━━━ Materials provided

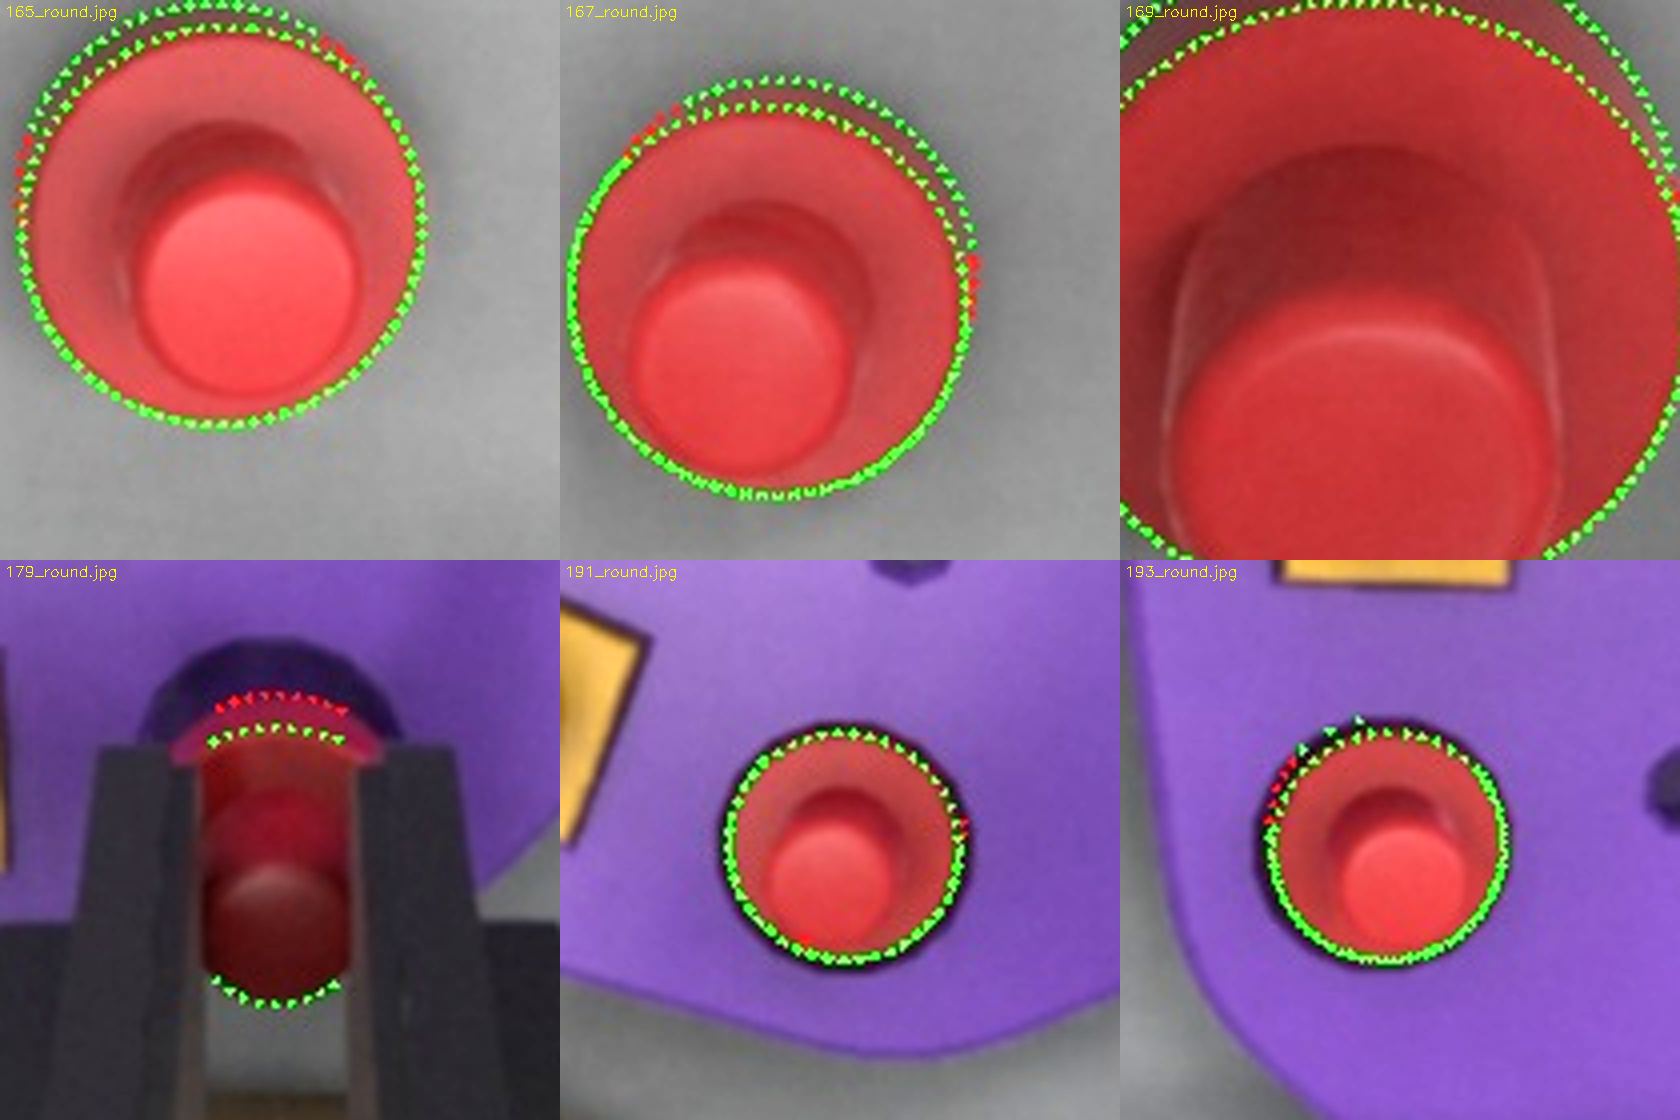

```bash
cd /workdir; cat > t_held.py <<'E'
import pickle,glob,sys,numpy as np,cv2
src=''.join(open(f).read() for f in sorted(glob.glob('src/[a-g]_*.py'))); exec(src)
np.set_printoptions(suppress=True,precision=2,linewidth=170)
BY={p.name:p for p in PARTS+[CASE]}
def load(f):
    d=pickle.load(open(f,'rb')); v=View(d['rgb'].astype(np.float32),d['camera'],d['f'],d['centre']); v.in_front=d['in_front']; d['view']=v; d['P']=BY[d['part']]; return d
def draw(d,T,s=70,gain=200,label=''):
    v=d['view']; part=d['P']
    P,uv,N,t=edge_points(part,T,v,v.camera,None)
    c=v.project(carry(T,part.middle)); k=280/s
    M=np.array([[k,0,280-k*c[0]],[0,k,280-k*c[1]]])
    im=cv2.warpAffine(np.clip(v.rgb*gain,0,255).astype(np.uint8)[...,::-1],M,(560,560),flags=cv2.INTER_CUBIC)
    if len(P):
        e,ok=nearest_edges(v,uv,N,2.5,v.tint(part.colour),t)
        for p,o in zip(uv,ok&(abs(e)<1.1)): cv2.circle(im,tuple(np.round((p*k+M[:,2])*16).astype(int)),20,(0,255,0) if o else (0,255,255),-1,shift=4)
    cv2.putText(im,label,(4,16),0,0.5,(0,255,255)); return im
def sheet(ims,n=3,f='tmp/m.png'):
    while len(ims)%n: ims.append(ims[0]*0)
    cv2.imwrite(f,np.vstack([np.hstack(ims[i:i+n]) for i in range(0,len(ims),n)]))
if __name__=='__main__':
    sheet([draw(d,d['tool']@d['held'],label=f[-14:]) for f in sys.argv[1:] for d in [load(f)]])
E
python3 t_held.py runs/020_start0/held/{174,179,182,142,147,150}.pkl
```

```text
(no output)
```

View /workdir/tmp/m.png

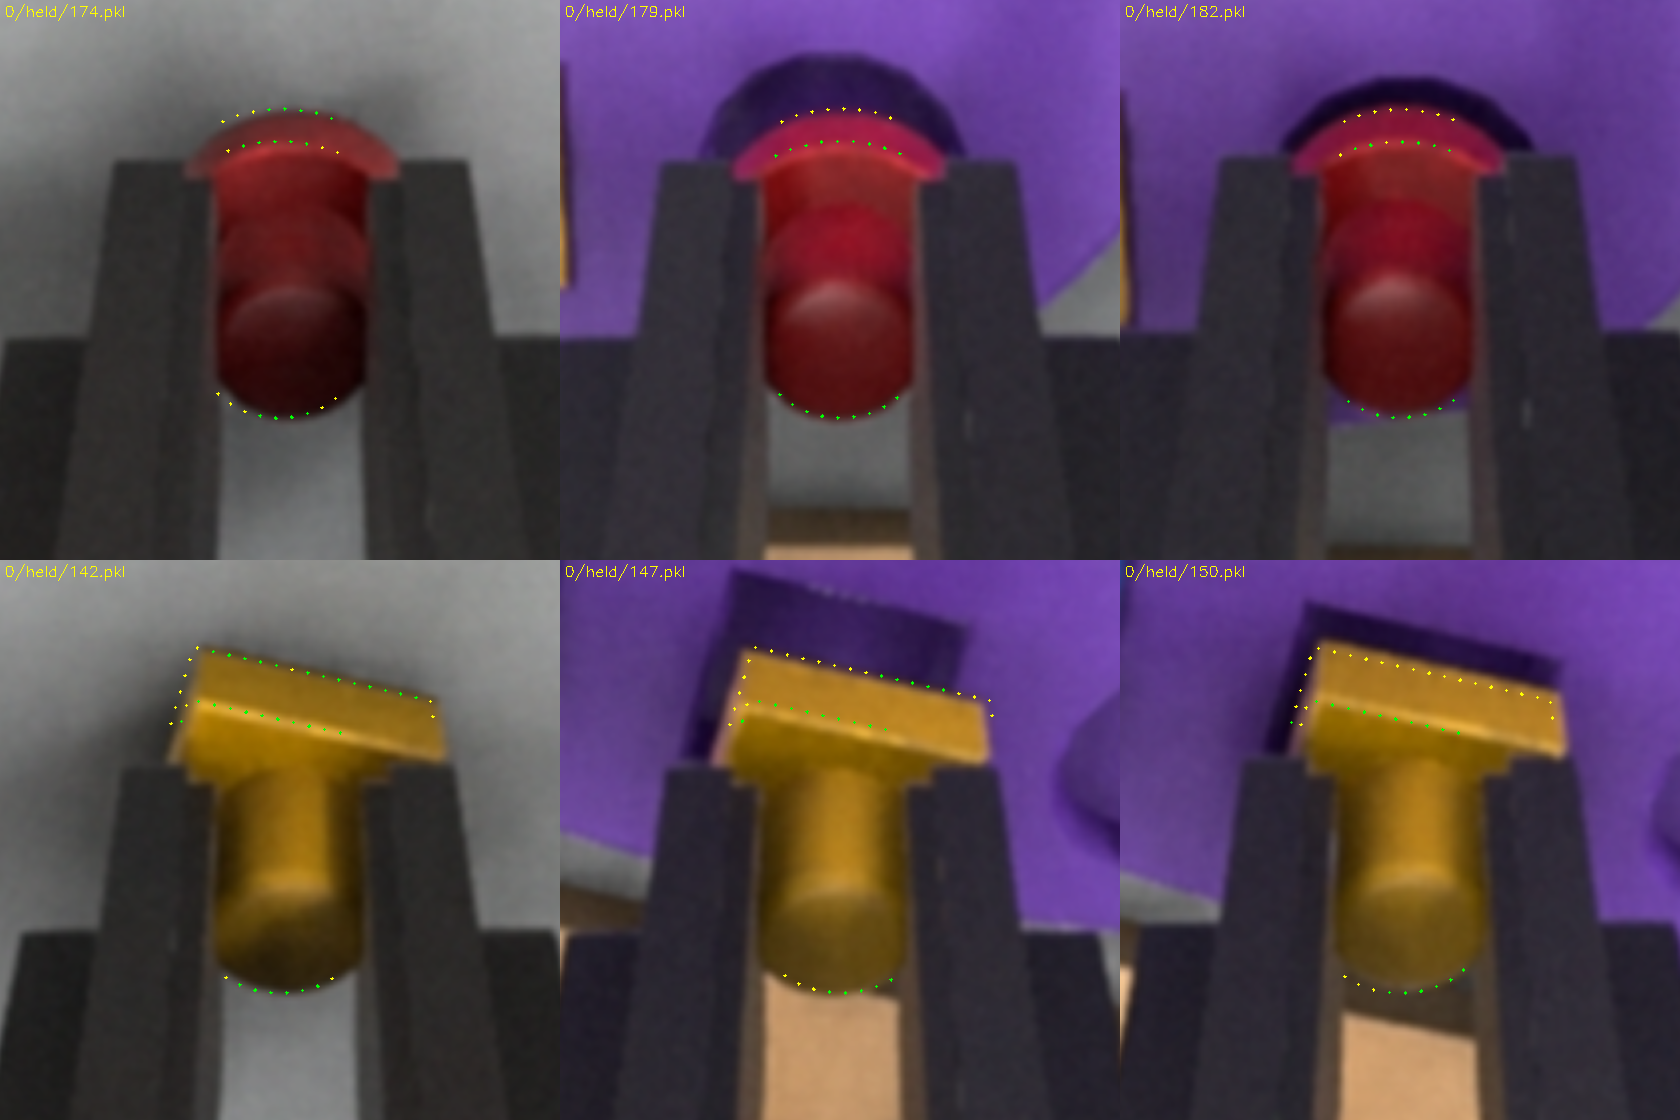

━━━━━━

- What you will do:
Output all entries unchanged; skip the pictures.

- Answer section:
```bash
cd /workdir; cat > t_held.py <<'E'
import pickle,glob,sys,numpy as np,cv2
src=''.join(open(f).read() for f in sorted(glob.glob('src/[a-g]_*.py'))); exec(src)
np.set_printoptions(suppress=True,precision=2,linewidth=170)
BY={p.name:p for p in PARTS+[CASE]}
def load(f):
    d=pickle.load(open(f,'rb')); v=View(d['rgb'].astype(np.float32),d['camera'],d['f'],d['centre']); v.in_front=d['in_front']; d['view']=v; d['P']=BY[d['part']]; return d
def draw(d,T,s=70,gain=200,label=''):
    v=d['view']; part=d['P']
    P,uv,N,t=edge_points(part,T,v,v.camera,None)
    c=v.project(carry(T,part.middle)); k=280/s
    M=np.array([[k,0,280-k*c[0]],[0,k,280-k*c[1]]])
    im=cv2.warpAffine(np.clip(v.rgb*gain,0,255).astype(np.uint8)[...,::-1],M,(560,560),flags=cv2.INTER_CUBIC)
    if len(P):
        e,ok=nearest_edges(v,uv,N,2.5,v.tint(part.colour),t)
        for p,o in zip(uv,ok&(abs(e)<1.1)): cv2.circle(im,tuple(np.round((p*k+M[:,2])*16).astype(int)),20,(0,255,0) if o else (0,255,255),-1,shift=4)
    cv2.putText(im,label,(4,16),0,0.5,(0,255,255)); return im
def sheet(ims,n=3,f='tmp/m.png'):
    while len(ims)%n: ims.append(ims[0]*0)
    cv2.imwrite(f,np.vstack([np.hstack(ims[i:i+n]) for i in range(0,len(ims),n)]))
if __name__=='__main__':
    sheet([draw(d,d['tool']@d['held'],label=f[-14:]) for f in sys.argv[1:] for d in [load(f)]])
E
python3 t_held.py runs/020_start0/held/{174,179,182,142,147,150}.pkl
```

```text
(no output)
```

View /workdir/tmp/m.png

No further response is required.